From influence to incarnation

Ministries grounded in a theology of separation tend to conceptualize ministry as a means to influence people toward a particular goal. For example, youth ministry is seen as developing relationships with teens in order to influence them toward Jesus and his lifestyle. Ministry strategies and programs are means to develop and leverage such relationships. Thus youth ministry is often referred to as "relational youth ministry."

The same can be said about all sorts of ministries.

While I applaud the move to ministries that are more relational than the ones they replaced, I suggest that there is a better way - ministry that is grounded in and flows from a trinitarian theology of incarnation. Call it incarnational ministry

At first blush, this may seem no different than relational ministry (isn't the incarnation about relationship?). But if we look deeper, we see that the relational ministry model is about using relationships as means to other ends.  In contrast, an incarnational ministry model is based on the truth that Jesus is already in relationship with us all (and we with one another in and through him). Thus relationship is not a means to some other end.
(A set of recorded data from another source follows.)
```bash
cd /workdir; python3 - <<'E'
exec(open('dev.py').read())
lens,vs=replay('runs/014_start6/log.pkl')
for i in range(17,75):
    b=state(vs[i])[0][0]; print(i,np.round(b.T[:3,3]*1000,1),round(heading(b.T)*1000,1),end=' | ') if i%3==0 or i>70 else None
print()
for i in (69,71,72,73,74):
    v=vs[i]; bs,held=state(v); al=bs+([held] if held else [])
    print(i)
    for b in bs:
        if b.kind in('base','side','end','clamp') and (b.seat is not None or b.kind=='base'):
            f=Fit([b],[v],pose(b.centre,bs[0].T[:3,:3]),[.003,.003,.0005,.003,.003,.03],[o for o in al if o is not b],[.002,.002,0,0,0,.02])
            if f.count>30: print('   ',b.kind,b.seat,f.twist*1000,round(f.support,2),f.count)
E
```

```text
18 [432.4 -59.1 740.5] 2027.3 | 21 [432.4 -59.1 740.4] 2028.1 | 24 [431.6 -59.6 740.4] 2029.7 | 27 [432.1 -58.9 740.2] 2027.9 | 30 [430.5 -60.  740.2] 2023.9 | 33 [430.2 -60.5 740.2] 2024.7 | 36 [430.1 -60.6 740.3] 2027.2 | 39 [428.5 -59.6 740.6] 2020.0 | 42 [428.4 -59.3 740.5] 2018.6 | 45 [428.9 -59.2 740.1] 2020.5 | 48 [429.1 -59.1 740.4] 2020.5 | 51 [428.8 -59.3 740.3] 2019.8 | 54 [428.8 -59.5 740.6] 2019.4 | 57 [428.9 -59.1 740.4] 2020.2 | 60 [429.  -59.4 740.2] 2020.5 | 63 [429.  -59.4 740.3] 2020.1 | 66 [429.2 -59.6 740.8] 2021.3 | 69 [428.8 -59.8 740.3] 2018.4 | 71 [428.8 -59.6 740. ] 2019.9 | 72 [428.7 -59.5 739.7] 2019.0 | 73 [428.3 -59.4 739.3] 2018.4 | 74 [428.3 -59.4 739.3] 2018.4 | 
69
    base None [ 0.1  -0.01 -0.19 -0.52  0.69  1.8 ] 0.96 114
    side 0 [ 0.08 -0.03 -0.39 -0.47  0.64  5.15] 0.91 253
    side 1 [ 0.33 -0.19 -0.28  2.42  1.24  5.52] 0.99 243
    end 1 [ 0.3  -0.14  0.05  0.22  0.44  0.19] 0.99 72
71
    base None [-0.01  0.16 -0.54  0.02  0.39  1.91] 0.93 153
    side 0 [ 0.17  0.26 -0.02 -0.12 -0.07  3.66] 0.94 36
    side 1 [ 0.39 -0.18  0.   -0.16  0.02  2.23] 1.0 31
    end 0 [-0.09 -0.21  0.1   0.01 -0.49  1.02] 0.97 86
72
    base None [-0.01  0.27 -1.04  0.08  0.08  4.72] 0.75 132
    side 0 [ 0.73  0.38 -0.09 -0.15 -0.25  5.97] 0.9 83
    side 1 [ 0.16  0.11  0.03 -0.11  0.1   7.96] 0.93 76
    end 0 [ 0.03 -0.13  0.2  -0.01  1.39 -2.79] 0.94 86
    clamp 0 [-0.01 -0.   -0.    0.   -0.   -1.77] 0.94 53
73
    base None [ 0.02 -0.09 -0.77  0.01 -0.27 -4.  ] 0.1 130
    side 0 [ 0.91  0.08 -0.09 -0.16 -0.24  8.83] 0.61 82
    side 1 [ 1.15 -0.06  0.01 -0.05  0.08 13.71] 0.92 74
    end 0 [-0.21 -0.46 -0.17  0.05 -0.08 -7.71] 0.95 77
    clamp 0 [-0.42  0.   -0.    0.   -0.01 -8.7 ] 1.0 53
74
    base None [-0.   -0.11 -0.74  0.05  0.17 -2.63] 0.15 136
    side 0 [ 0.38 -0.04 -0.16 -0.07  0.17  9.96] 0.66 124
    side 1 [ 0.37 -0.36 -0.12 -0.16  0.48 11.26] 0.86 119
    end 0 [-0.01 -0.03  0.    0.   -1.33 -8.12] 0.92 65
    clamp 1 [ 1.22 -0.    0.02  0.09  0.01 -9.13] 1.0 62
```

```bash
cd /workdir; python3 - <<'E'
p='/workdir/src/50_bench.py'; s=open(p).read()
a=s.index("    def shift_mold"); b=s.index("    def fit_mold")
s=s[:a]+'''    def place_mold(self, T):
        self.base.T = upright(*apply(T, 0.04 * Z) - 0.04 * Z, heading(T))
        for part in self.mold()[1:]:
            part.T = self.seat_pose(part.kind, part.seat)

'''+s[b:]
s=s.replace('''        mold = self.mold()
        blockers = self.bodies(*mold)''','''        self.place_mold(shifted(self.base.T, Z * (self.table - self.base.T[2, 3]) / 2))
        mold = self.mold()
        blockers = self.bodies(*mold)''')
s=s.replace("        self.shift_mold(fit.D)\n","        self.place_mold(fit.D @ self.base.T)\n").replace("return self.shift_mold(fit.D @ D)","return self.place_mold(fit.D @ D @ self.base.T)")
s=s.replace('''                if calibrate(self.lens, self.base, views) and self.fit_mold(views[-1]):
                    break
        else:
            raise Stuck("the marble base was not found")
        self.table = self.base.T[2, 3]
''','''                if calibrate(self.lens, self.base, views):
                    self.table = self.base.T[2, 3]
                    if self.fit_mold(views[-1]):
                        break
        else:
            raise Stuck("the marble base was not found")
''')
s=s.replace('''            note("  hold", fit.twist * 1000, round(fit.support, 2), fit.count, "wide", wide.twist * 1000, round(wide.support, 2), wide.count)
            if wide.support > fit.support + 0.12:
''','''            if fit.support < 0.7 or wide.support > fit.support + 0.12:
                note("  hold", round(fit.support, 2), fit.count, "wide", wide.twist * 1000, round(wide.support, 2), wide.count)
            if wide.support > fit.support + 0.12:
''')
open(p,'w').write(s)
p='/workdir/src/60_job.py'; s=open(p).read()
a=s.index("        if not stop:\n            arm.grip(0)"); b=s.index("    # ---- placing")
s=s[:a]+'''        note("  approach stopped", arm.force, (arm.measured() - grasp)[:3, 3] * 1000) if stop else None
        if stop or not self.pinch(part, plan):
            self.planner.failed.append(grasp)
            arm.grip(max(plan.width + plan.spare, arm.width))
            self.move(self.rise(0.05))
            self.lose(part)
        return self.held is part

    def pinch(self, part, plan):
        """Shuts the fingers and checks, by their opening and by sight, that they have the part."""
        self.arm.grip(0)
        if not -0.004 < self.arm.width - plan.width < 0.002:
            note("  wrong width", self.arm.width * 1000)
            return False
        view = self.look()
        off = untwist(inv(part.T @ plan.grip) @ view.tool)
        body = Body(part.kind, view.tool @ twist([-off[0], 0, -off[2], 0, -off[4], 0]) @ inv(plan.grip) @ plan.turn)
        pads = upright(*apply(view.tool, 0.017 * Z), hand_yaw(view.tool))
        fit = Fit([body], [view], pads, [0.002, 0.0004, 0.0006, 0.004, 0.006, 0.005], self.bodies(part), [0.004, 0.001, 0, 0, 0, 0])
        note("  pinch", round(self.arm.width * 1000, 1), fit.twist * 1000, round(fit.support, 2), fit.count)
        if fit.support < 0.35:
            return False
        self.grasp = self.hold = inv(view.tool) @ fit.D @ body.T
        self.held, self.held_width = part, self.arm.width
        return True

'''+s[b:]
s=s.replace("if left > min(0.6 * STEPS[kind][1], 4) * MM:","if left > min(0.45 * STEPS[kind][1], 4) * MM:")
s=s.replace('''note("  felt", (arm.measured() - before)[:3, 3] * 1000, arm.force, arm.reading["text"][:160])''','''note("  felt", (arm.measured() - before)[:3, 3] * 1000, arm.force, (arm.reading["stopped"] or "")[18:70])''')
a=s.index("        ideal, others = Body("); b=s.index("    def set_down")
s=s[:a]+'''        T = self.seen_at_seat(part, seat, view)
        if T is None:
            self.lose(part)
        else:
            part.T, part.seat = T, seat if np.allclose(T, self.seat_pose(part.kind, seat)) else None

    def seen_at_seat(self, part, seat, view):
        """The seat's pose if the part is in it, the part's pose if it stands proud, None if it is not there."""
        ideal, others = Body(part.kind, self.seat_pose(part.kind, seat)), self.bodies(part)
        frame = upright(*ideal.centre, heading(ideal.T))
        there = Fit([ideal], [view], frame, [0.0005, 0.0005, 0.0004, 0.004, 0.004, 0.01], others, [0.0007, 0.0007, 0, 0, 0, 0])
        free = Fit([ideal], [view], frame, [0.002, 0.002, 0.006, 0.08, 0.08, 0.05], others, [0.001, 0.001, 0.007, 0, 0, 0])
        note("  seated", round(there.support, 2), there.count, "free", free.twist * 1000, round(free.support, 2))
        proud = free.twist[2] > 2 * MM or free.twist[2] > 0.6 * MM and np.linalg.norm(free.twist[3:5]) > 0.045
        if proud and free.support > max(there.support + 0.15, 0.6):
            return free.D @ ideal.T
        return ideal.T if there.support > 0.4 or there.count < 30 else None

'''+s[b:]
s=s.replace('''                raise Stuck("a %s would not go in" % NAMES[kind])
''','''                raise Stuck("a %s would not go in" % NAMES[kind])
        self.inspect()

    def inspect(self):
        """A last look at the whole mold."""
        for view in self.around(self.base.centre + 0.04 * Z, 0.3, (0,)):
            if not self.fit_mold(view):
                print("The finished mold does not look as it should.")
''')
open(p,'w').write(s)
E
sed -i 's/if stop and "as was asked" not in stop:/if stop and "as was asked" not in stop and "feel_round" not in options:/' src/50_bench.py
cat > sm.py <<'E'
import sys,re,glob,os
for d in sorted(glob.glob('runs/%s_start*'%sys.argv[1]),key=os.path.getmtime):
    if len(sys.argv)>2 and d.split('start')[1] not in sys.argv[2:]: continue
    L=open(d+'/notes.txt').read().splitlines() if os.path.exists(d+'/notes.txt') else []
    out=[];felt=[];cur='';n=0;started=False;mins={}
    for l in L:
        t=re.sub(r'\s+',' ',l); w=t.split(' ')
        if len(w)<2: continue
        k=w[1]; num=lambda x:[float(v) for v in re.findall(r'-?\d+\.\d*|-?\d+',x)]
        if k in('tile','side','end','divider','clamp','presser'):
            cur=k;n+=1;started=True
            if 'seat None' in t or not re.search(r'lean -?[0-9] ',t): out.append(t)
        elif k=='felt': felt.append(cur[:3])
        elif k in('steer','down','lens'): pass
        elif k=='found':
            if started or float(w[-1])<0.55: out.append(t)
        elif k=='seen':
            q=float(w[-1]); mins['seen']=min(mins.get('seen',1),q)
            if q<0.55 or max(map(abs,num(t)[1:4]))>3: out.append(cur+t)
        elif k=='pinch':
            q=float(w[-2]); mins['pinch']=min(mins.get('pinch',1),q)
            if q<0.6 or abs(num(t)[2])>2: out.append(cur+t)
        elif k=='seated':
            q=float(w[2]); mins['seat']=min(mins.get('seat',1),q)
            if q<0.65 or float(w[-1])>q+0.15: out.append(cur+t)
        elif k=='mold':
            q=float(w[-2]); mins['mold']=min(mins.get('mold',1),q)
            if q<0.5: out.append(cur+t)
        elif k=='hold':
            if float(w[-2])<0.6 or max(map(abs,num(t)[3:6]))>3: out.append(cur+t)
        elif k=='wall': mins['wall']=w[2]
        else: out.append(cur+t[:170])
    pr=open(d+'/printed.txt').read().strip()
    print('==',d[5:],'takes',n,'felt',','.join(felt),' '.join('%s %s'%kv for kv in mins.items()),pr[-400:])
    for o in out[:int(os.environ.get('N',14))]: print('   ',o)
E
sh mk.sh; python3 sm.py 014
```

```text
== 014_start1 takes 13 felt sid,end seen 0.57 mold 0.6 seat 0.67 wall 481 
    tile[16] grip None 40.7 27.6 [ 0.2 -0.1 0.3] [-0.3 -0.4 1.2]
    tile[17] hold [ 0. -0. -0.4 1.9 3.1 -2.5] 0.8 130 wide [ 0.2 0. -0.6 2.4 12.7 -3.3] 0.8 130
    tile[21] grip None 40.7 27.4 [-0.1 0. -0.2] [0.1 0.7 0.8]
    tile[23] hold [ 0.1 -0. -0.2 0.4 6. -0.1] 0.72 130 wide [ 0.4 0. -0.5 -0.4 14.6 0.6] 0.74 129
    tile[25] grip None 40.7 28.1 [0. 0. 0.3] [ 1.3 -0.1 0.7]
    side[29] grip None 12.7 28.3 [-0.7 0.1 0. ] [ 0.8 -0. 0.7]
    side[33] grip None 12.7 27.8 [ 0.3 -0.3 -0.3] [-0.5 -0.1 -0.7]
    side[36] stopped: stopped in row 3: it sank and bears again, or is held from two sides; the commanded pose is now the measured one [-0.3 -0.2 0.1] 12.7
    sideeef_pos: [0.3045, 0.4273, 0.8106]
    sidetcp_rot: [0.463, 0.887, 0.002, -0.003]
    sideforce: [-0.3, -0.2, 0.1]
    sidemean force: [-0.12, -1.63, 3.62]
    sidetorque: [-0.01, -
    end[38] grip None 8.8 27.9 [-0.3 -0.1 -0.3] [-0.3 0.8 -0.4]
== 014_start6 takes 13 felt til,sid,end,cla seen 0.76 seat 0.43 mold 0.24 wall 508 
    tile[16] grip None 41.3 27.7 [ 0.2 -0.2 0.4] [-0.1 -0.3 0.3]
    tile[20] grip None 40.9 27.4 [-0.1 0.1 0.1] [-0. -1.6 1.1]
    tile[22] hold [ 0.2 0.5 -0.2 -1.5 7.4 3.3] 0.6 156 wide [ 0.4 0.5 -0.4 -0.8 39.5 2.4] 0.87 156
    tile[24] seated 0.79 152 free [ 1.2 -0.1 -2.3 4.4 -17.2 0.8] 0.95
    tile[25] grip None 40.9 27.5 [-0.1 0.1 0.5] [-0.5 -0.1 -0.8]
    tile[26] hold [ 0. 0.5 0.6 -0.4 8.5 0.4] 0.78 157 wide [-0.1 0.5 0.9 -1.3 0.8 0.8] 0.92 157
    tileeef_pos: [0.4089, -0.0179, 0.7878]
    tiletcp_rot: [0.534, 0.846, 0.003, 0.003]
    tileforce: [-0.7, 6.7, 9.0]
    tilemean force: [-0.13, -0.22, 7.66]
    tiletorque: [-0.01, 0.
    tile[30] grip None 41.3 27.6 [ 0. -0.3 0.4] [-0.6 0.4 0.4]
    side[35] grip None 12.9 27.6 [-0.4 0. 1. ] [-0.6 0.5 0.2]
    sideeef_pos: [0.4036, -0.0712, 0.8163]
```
It is the end in itself.

Andrew Root, makes this point in, "Revisiting Relational Youth Ministry." Here is a quote:
I seek [in this book, to call] us beyond seeing relationships as tools for influence and into seeing the beautiful inner reality of relationships as the invitation to share each other's place, to be with each other in both joy and suffering, and in so doing to witness to Christ among us (p. 10).
Notice that the goal of ministry is to share one another's "place" and in doing so to "witness to Christ among us."  The goal is not to *create* a relationship, but to *participate* in one that already exists - not as a means to another end, but as a way to celebrate the relationship of Christ with all humanity for the end that it constitutes in itself.  Root continues:
Ministry...is not about "using" relationships to get individuals to accept a "third" thing, whether that be conservative politics, moral behaviors or even the gospel message. Rather, ministry is about connection, one to another, about sharing in suffering and joy, about persons meeting persons with no pretense or secret motives. It is about shared life, confessing Christ not outside the relationship but within it. This I learned, was living the gospel (p. 15).
 What do you think?     

Comments

  1. This book looks fantastic and sounds refreshing. I found out it is endorsed by R S Anderson, which is always a good sign.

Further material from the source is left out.